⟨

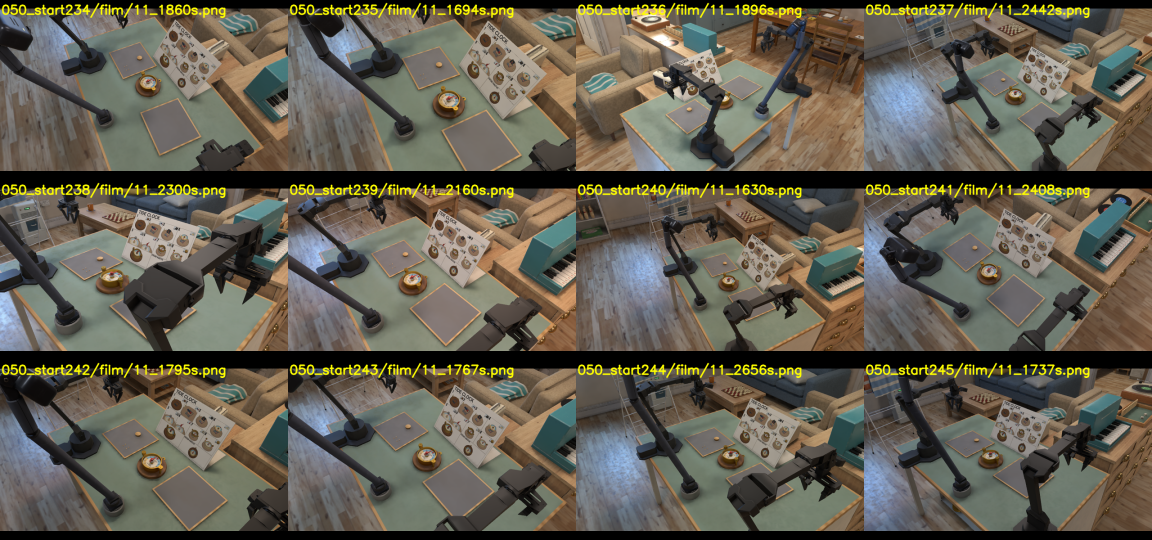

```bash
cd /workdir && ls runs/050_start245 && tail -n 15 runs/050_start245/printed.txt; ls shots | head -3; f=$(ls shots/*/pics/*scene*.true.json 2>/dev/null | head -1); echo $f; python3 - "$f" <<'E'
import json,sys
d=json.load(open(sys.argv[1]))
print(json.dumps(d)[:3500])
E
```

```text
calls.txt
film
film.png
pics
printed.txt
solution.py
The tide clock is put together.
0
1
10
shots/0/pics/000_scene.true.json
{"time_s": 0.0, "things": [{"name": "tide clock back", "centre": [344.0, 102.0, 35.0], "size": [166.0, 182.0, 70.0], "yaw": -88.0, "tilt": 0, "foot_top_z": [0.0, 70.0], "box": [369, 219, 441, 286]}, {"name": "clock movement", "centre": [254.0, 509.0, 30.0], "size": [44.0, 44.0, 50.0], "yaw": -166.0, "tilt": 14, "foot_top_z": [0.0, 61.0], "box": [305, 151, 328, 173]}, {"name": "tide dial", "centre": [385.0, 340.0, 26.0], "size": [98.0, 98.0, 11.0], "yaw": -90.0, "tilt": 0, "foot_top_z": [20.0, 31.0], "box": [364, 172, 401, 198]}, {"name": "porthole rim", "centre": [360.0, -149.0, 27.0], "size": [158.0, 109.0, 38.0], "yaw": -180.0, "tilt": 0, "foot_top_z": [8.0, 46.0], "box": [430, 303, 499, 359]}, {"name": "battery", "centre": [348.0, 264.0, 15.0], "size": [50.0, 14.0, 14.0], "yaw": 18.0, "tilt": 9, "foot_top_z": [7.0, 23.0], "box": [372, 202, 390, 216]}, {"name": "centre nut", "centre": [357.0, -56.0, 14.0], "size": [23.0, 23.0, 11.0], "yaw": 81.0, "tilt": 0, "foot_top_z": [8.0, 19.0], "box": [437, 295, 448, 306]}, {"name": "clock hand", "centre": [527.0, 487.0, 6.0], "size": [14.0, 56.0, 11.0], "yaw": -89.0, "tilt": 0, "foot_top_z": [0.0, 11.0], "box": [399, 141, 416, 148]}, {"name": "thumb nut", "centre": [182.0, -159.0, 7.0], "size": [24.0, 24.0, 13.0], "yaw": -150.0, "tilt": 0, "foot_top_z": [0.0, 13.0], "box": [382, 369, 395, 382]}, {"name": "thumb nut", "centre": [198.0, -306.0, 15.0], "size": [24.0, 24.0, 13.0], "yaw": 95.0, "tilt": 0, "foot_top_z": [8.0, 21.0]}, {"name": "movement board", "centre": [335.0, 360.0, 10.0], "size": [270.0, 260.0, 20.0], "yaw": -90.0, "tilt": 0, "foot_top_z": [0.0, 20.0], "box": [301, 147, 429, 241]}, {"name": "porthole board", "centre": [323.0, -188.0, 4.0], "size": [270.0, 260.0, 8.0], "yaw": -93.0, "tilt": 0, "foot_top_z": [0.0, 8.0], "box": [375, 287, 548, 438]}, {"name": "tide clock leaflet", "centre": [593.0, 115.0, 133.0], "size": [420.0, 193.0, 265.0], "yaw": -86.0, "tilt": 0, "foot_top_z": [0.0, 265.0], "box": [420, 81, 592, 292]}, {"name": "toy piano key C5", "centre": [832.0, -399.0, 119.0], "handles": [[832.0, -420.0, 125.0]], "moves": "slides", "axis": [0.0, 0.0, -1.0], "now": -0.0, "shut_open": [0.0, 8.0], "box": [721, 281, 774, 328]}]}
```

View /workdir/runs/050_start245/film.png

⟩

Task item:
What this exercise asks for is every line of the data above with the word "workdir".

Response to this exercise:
cd /workdir && ls runs/050_start245 && tail -n 15 runs/050_start245/printed.txt; ls shots | head -3; f=$(ls shots/*/pics/*scene*.true.json 2>/dev/null | head -1); echo $f; python3 - "$f" <<'E'
View /workdir/runs/050_start245/film.png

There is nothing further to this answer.